Set in the 1850s in Illinois and Kansas and Missouri, The All-True Travels and Adventures of Lidie Newton begins as a coming-of-age story and a bit of a love story -- and then everything changes. Both the heroine-narrator and the reader find themselves suddenly in deep water. Not until I finished it did I realize the Lidie was a bit like Voltaire's Candide in that picaresque tale. But unlike Candide she's a very real person as well as a vehicle for the author.
Smiley's lesson is a good deal more subtle than Voltaire's. In my mind, few issues in all of history, and none in American history, are more clear-cut than the fathomless moral evil that was human slavery and its ongoing aftermath. Smiley sets her story in the middle of a boiling conflict over slavery, and uses Lidie's adventures to show the human faces of an "issue" and compel the reader to pay a different kind of attention. No, she didn't change my mind, and I don't think she meant to. It's more about what you do with your assurance, maybe, or . . .

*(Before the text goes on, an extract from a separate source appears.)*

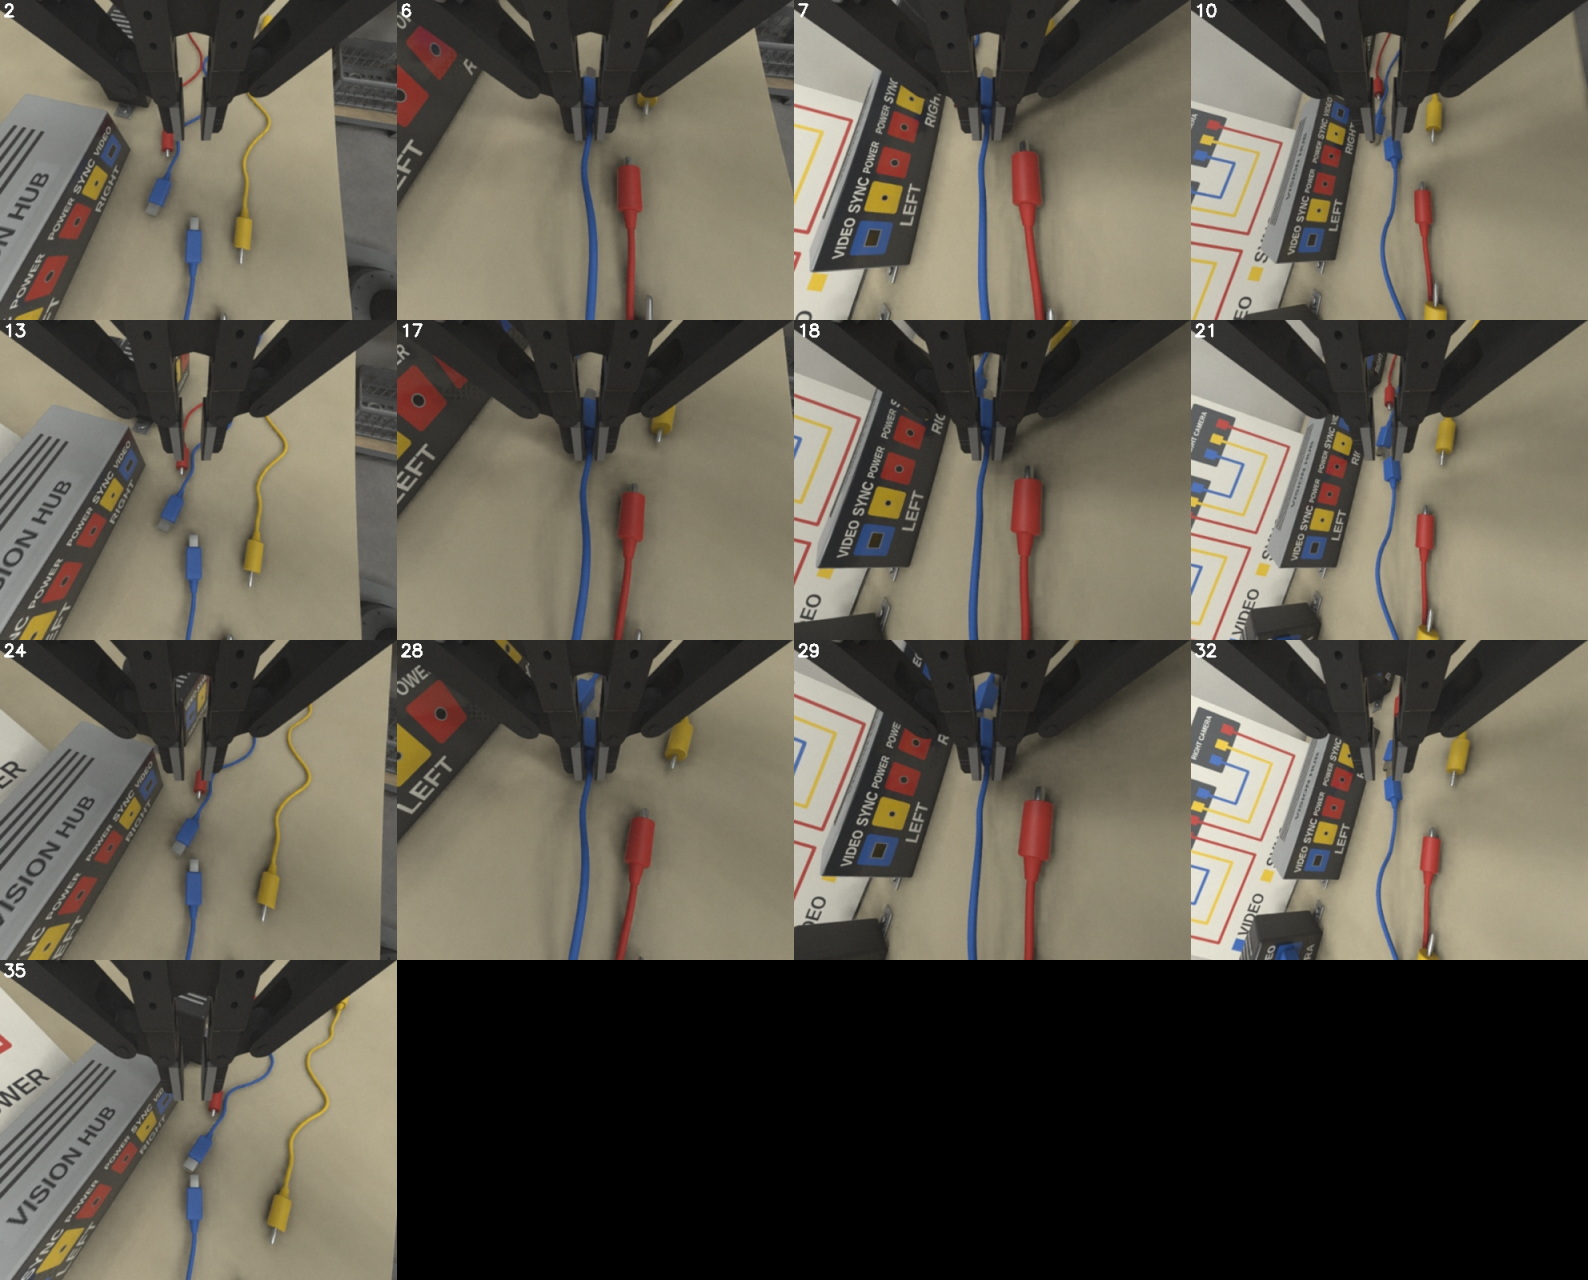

Actually, maybe we can't even have this conversation until you've read the book too.
Jane Smiley, The All-True Travels and Adventures of Lidie Newton (New York: Knopf, 1998).
Harold Henderson, "Lidie Harkness Newton, an appreciation," Midwestern Microhistory: A Genealogy Blog, posted 22 May 2012 (http://midwesternmicrohistory.blogspot.com : accessed [access date]). [Please feel free to link to the specific post if you prefer.]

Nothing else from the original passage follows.